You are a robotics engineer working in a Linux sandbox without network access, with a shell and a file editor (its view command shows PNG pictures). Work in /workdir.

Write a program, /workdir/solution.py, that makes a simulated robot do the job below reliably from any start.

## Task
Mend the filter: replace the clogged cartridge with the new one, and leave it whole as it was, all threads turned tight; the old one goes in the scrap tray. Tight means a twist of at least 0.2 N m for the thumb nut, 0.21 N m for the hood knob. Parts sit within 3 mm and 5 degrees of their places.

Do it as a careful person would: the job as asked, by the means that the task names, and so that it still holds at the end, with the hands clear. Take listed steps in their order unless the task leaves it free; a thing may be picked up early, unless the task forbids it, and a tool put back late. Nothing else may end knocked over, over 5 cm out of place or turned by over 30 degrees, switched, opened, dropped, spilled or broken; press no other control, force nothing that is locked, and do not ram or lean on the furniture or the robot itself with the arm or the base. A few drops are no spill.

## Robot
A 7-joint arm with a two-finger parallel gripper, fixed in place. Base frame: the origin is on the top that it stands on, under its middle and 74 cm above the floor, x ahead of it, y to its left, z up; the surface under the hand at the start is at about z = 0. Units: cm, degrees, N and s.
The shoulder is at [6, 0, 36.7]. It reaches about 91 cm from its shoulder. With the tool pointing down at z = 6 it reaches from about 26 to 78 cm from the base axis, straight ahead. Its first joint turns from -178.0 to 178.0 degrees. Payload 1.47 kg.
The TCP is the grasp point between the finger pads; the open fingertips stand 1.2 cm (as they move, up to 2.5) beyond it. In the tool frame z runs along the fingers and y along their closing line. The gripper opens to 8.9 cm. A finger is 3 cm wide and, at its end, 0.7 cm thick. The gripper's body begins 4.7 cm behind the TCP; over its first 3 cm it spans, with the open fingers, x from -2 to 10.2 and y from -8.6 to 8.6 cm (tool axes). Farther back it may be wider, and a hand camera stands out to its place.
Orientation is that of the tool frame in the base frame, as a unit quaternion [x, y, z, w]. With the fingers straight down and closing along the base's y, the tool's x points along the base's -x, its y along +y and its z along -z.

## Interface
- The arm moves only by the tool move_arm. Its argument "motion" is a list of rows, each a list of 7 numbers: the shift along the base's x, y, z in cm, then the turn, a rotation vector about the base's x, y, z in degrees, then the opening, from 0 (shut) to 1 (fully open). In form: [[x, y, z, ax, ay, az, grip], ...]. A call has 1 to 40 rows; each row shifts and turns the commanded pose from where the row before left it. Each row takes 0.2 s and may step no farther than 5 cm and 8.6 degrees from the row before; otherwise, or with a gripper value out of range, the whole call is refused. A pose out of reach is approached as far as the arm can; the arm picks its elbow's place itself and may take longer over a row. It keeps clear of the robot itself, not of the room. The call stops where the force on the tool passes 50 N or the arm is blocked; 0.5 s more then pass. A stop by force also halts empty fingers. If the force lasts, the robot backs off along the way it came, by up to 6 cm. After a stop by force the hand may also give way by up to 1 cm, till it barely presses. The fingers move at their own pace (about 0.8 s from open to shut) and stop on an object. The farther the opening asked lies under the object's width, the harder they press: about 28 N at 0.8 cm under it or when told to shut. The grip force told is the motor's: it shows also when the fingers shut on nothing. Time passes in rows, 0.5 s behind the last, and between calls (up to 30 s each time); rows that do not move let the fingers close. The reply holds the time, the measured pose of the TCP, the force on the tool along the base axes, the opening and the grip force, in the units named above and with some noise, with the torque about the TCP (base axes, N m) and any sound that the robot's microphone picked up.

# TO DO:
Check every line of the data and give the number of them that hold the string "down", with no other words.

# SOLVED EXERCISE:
2